Back in 2007I wrote that the Rave Tesar Trio’s album You Decide was one of the best jazz albums I heard that year. I do not easily toss off superlatives like that. Such claims often come back to bite you in the back or put an undue burden upon the artist’s next album. How could any artist live up to the expectations now set? But I wrote what I heard and felt. Both the Rave Tesar Trio and I would have to live with the consequences. Well, three years have passed and we’re both doing fine. You never have to fear the truth.
Pianist Rave Tesar, his brother drummer Bill Tesar and bassist Kermit Driscoll have been collaborating for 30 years. One listen to the Rave Tesar Trio’s new album Defragment Now, which contains 6 of Rave Tesar’s compositions and 3 standards, verifies the great empathy that three decades of playing music together can create.
The standards were all improvised and recorded without any rehearsals. Rave Tesar’s single note run preamble to “What Is This Thing Called Love” seamlessly meets-up with his soon to be swinging rhythm section. Kermit Driscoll’s forlorn bass on “Alone Together” ushers in Tesar’s piano for a performance evocative of Bill Evans. The saddest and slowest version ever heard of “There Is No Business Like Show Business” finds the trio telling another side. Bill Tesar’s brush work is remarkable on this piece.

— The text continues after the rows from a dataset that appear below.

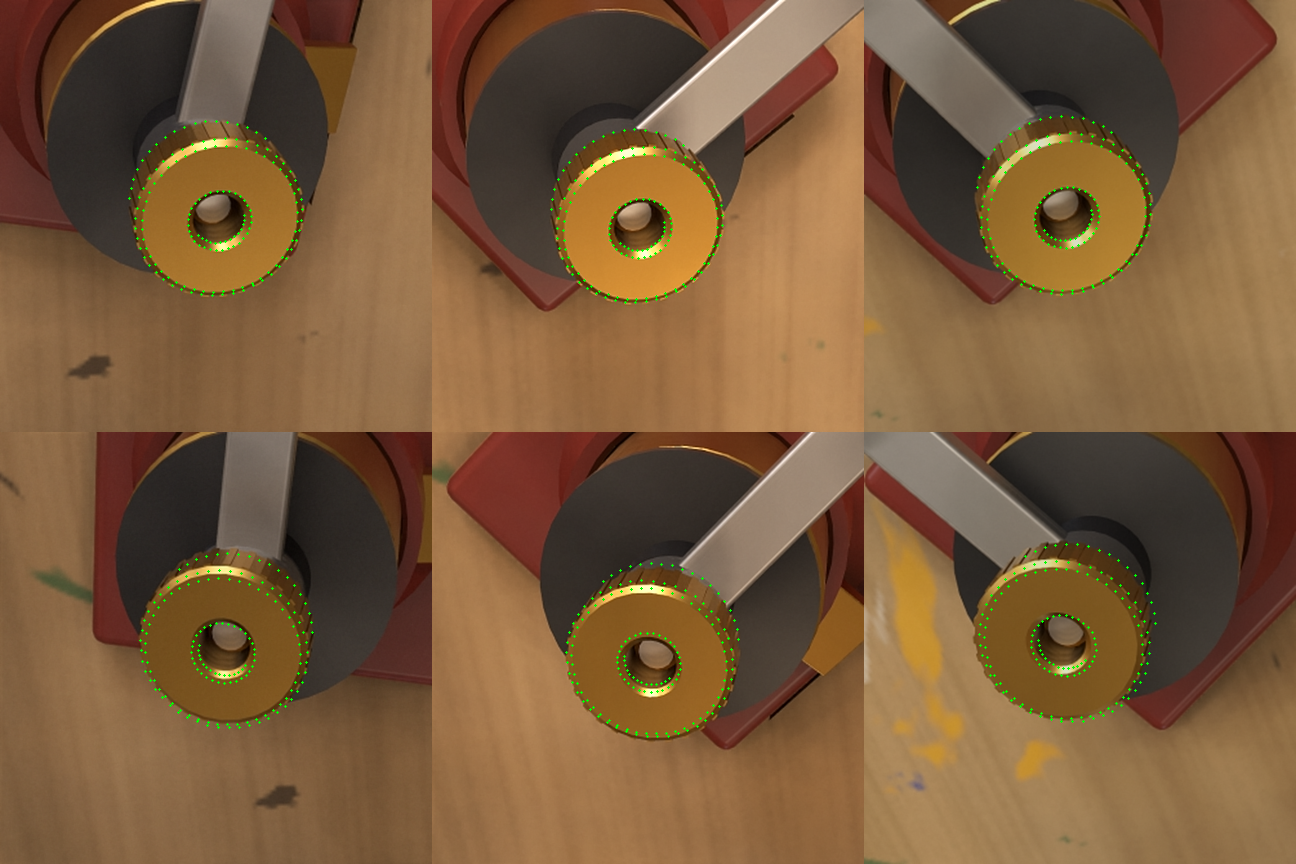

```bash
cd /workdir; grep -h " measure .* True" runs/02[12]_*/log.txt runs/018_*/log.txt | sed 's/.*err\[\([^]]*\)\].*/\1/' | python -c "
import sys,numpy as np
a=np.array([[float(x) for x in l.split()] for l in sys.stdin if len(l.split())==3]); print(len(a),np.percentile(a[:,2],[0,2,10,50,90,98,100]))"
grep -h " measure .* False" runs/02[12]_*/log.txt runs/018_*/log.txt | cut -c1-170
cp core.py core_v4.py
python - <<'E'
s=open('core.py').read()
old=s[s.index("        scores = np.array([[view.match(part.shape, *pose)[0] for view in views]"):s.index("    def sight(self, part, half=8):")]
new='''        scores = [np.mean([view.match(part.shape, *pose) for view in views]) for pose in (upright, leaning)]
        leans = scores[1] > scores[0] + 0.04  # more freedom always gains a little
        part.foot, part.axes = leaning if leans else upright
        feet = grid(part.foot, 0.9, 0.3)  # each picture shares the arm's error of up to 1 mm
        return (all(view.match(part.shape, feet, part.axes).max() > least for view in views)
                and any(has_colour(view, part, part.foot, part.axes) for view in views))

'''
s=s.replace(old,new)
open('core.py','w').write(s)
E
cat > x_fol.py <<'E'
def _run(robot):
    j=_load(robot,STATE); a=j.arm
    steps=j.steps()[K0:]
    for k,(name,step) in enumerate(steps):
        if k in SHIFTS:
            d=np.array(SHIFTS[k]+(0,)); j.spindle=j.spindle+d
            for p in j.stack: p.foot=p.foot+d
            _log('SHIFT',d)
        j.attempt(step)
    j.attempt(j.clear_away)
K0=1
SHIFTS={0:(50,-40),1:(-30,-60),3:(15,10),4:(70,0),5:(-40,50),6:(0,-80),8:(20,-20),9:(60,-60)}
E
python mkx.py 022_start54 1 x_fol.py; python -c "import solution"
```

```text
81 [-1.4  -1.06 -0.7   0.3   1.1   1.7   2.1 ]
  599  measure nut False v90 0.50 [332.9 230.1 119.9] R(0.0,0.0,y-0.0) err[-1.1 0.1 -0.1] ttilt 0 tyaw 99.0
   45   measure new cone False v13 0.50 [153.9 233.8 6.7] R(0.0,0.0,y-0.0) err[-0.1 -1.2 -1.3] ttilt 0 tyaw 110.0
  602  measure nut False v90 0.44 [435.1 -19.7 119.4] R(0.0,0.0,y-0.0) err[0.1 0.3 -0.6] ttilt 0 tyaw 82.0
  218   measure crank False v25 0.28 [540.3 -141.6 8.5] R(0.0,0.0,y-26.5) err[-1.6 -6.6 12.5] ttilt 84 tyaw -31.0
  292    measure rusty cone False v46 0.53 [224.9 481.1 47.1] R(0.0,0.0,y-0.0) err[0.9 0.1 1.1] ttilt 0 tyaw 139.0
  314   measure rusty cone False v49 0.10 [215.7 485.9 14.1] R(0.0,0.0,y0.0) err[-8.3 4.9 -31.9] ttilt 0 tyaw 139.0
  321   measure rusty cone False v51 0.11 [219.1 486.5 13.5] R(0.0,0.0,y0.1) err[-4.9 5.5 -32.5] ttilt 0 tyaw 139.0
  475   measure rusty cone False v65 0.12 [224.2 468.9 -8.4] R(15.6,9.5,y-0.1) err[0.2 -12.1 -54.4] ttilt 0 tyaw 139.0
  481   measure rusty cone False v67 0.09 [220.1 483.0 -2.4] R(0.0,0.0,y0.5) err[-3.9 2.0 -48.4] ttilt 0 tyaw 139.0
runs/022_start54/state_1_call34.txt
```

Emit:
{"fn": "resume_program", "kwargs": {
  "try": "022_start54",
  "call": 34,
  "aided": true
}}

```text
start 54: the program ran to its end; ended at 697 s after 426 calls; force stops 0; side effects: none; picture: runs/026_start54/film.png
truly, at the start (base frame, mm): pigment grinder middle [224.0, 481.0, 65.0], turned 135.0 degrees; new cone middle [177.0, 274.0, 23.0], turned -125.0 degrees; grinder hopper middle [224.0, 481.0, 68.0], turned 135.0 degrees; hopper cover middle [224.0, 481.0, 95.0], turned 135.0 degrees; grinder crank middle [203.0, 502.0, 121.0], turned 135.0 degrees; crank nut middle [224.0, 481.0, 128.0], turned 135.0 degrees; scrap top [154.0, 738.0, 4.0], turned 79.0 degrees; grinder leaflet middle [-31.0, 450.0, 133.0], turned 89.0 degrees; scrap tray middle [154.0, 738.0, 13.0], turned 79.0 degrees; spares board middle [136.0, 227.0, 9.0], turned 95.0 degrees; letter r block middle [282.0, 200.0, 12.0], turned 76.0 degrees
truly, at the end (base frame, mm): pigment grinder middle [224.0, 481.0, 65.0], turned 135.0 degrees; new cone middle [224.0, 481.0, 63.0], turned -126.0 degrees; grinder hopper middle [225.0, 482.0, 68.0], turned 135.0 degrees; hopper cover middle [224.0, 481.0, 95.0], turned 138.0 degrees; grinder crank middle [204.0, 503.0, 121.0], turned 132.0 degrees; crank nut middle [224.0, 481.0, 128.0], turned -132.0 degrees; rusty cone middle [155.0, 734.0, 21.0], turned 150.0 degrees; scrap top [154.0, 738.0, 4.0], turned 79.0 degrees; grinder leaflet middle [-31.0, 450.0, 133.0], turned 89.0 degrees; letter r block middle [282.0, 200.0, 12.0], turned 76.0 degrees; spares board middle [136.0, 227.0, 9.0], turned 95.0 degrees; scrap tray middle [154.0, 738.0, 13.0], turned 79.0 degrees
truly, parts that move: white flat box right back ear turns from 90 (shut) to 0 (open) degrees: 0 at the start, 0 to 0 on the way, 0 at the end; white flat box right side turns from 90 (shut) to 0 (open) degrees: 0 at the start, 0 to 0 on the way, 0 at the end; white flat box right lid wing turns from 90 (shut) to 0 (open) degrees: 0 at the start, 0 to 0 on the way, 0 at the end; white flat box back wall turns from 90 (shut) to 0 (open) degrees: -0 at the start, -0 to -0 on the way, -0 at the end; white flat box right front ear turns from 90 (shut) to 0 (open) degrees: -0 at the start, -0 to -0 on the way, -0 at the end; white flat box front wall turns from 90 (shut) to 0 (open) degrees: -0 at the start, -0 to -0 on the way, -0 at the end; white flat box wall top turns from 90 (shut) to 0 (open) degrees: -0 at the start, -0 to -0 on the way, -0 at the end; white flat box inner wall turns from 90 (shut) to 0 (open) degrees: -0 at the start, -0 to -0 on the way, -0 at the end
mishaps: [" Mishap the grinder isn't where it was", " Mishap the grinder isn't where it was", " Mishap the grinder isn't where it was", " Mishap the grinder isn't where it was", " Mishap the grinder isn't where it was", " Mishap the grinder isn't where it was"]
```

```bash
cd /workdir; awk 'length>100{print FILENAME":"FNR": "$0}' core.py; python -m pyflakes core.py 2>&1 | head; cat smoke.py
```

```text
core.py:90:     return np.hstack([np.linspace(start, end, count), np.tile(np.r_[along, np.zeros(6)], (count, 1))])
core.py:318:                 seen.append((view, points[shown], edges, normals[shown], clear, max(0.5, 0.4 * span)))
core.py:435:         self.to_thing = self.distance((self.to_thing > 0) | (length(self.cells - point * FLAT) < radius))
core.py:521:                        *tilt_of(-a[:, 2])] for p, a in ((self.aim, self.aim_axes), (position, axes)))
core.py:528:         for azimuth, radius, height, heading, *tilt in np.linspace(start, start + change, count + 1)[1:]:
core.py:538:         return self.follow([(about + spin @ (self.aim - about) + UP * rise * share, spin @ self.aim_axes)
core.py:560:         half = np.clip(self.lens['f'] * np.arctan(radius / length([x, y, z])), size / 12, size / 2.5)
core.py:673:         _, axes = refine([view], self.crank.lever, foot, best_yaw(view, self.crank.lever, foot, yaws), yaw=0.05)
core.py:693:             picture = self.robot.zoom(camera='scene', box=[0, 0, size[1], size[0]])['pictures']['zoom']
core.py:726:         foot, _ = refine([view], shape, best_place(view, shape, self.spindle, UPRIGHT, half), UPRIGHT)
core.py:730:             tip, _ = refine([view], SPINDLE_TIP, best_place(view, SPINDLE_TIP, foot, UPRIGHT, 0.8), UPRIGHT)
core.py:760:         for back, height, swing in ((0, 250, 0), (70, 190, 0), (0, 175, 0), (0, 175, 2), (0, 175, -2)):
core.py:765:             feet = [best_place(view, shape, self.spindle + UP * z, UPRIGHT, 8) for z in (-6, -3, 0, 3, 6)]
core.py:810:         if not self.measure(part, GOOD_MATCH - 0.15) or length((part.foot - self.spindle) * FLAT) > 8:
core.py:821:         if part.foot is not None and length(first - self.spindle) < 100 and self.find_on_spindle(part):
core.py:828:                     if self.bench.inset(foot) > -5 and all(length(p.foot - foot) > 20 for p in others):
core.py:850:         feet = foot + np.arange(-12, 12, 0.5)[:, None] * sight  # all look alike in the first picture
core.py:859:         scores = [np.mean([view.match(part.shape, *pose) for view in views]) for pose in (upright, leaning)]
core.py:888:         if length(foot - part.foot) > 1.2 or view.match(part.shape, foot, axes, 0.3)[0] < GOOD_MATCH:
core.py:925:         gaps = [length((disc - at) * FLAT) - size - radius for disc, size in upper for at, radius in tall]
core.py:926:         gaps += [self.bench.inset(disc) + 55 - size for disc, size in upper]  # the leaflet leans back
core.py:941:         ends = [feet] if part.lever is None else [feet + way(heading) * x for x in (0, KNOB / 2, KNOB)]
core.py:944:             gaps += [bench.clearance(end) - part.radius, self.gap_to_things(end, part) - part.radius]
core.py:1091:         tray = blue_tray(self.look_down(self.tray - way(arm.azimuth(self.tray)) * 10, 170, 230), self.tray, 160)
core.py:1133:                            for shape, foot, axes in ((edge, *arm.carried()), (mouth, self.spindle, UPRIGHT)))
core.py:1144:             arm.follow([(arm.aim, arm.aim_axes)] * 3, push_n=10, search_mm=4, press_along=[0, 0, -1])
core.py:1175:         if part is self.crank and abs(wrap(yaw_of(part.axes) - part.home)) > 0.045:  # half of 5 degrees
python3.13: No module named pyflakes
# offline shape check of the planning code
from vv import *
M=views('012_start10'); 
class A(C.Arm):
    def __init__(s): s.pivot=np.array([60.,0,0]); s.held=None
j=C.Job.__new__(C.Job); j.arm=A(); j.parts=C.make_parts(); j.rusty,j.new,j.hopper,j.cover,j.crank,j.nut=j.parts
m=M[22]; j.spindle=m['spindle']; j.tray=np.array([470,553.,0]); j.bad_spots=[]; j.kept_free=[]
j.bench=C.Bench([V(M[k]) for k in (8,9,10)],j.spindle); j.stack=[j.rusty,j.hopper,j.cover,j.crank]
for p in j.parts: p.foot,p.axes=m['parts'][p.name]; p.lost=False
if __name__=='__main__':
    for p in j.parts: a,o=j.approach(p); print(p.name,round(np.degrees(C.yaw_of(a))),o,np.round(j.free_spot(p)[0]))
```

Rave Tesar’s original compositions already sound like standards to me. The trio performs these melodious, inventive and flowing numbers with the same confidence and flair usually reserved for those great tunes that have become part of the jazz canon.—Walter Kolosky
Walter Kolosky is a jazz journalist and the author of the books “Power, Passion and Beauty” and “Follow Your Heart”: John McLaughlin — Song By Song.